Terminate replication connections that are inactive for longer than this amount of time.
At a glance
| Property | Value |
|---|---|
| Parameter | wal_sender_timeout |
| Category | Replication |
| Default | 60 |
| Value type | integer |
| Change scope | Per-session (SET) |
| Available in | PostgreSQL 12, 13, 14, 15, 16, 17, 18, 19 (added in 12) |
What it does
Terminate replication connections that are inactive for longer than this amount of time. This is useful for the sending server to detect a standby crash or network outage. If this value is specified without units, it is taken as milliseconds. The default value is 60 seconds. A value of zero disables the timeout mechanism.
With a cluster distributed across multiple geographic locations, using different values per location brings more flexibility in the cluster management. A smaller value is useful for faster failure detection with a standby having a low-latency network connection, and a larger value helps in judging better the health of a standby if located on a remote location, with a high-latency network connection.
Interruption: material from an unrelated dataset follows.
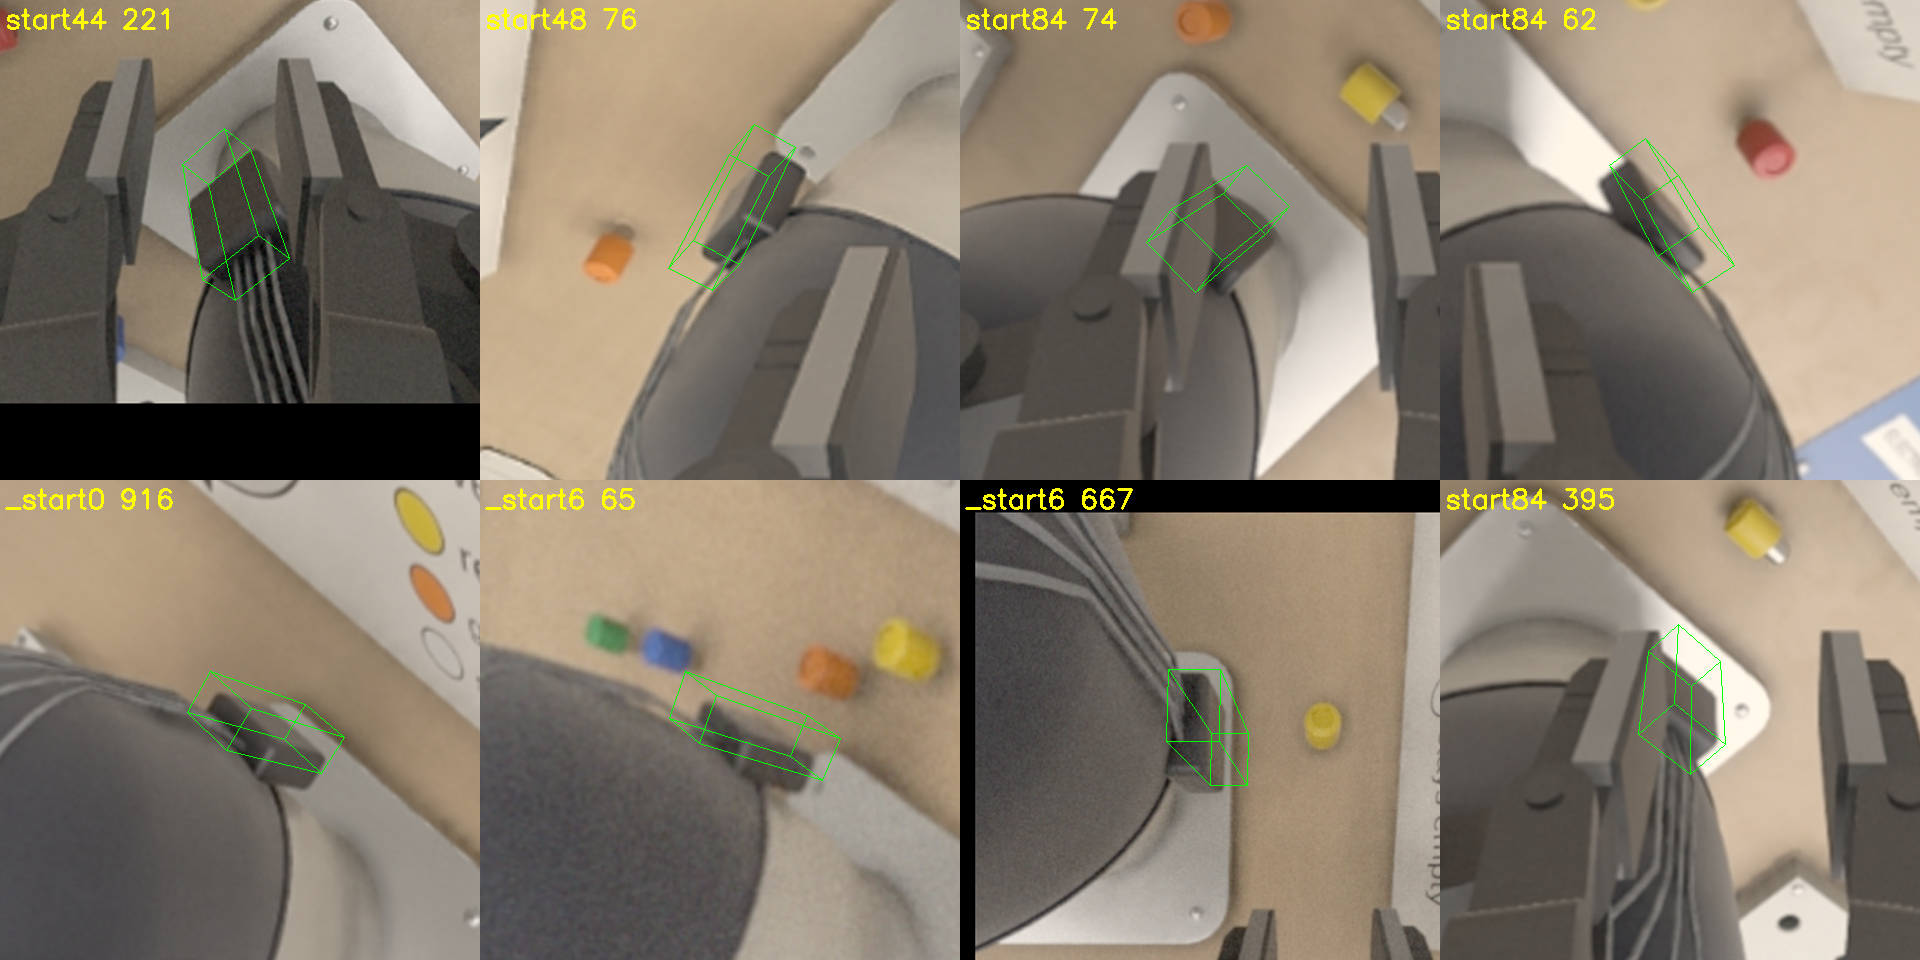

(Description quoted from the official PostgreSQL documentation.)
How to apply a change
Can be set per session with SET, per role/database with ALTER ROLE/DATABASE ... SET, or globally in postgresql.conf.
Inspect the current value and source with SHOW wal_sender_timeout; or SELECT name, setting, unit, context, source FROM pg_settings WHERE name = 'wal_sender_timeout';.
Tuning guidance
Lower it to detect dead replicas faster (quicker failover decisions); raise it on high-latency/WAN links so healthy senders are not killed. Keep it consistent with the receiver-side timeout.